O jornalista italiano Vittorio Messori saiu à frente de um áspero ataque contra a Igreja publicado no jornal comunista “IL Manifesto”, que insiste na lenda sobre a Santa Inquisição.

Em um texto titulado “De volta com a Inquisição”, traduzido pelo jornal espanhol La Razão, Messori sustenta que “a imprudência –ou a impudicícia– das ideologias não deixa de me produzir grande estupor. Um publicitário, Adriano Petta, publicou um artigo titulado ‘Os esqueletos da Santa Inquisição’. Deja vu, naturalmente. Digamos, de pelo menos dois séculos e méio”.

Segundo o jornalista, o artigo “é para passar enfrente, se não for porque o texto foi publicado no IL Manifesto, um dos dois ou três periódicos em todo Ocidente que ainda se proclama no cabeçalho ‘diário comunista’”.

Messori lembra que “para outros períodos históricos se fizeram contagens precisas: um só ano de Revolução Francesa, o 1793 do Grande Terror, causou muitas mais vítimas que todos os séculos de todas as inquisições unidas (os protestantes, de fato, não brincaram: a Genebra do Calvino se iluminou com as fogueiras, a Alemanha luterana se deu à caça de bruxas quase como um esporte nacional; a última massacre animada pelos pastores puritanos de Salem, Massachusetts, no limiar de 1800). Quanto ao comunismo, segue aumentando o número –cem milhões de mortos?– mas possivelmente não se saibam nunca as cifras precisas de uma massacre que durou setenta anos, em nome da exigência de impor ‘a ortodoxia’ contra as ‘desviações’, precisamente o que se denuncia no fenômeno inquisitorial cristão. Resulta difícil, portanto, levar a sério as pregações que chegam desde certos púlpitos”.
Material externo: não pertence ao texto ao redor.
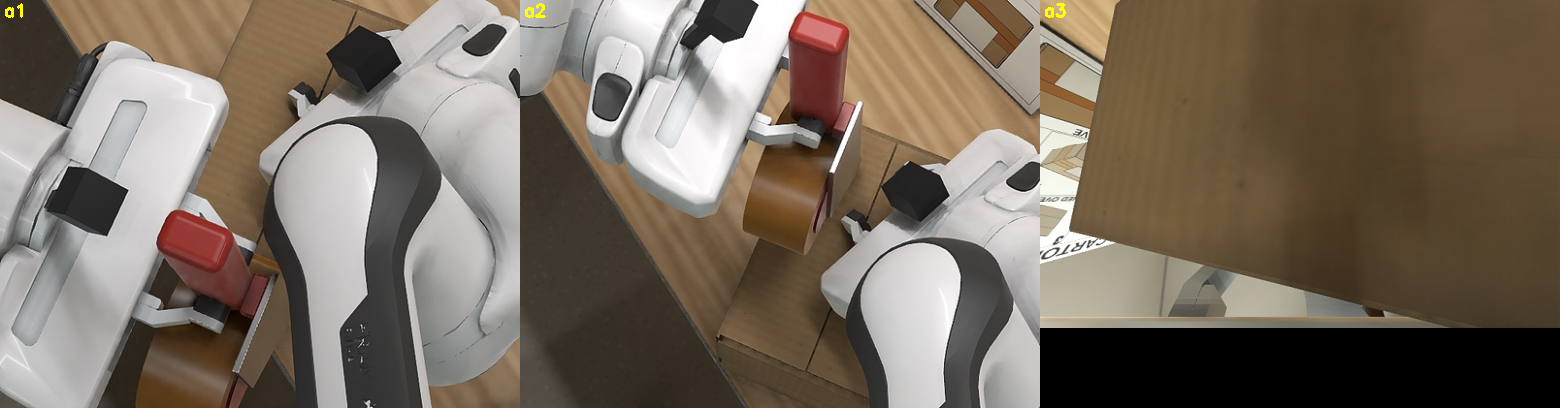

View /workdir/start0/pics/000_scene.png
O perito explicou que o polêmico “termina sua arenga contra a Inquisição que o indigna, a religiosa, com um vigoroso ‘Basta já de vãs tentativas de revisionismo!’. É curioso: um estudioso da História que pretende congelar um esquema prévio de condenação, rechaçando submeter a vulgata do panfleto decimonônico à verificação dos fatos”.

Segundo Messori, “todo aquele que freqüenta a bibliografia atualizada, sabe que o julgamento sobre as Inquisições (inclusive sobre a espanhola, a mais difamada de todas) está hoje muito mais articulado. Existe ainda quem, como Luigi Firpo, insuspeitado mestre do laicismo e de anti clericalismo, já faz vinte anos auspiciava a abertura dos arquivos, levada a cabo mais tarde pelo Cardeal Ratzinger: O exame dos dossiês beneficiaria muito à Igreja. Cairiam muitos pedaços da Lenda Negra, descobrindo que os processos se caracterizavam por uma grande correção formal e uma rede de garantias inimaginável para os tribunais laicos da época”.
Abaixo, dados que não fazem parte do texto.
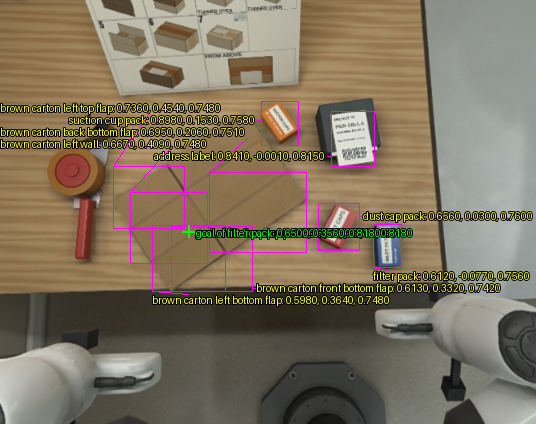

“As condenações a morte e as torturas foram a exceção: as imagens que todos temos das torturas e que vimos nos livros do colégio foram impressos em Amsterdã e Londres, animados pela propaganda protestante no marco da luta contra Espanha pela hegemonia no Atlântico”, esclareceu.

Do mesmo modo, advertiu que não se trata “de passar da abominação à admiração: é certo que, além da redimenssão (necessária) dos horrores, o historiador autêntico deve evitar aqui, como em qualquer outro lugar, o pecado mortal do anacronismo. O passado terá que valorizá-lo segundo suas categorias, não segundo as nossas: a atividade daqueles tribunais se inspirava na necessidade de proteger a vida social, cuja tranqüilidade se apoiava em uma fé comum; e estava movimentada pelo desejo sincero de praticar a mais alta das caridades: a espiritual”.

“Assim como as autoridades de hoje em dia consideram sua obrigação a tutela da saúde dos cidadãos, a Igreja católica estava convencida de ter que responder diante de Deus pela salvação eterna de seus filhos. Salvação que corria perigo a causa do mais tóxico dos venenos: a heresia”, adicionou.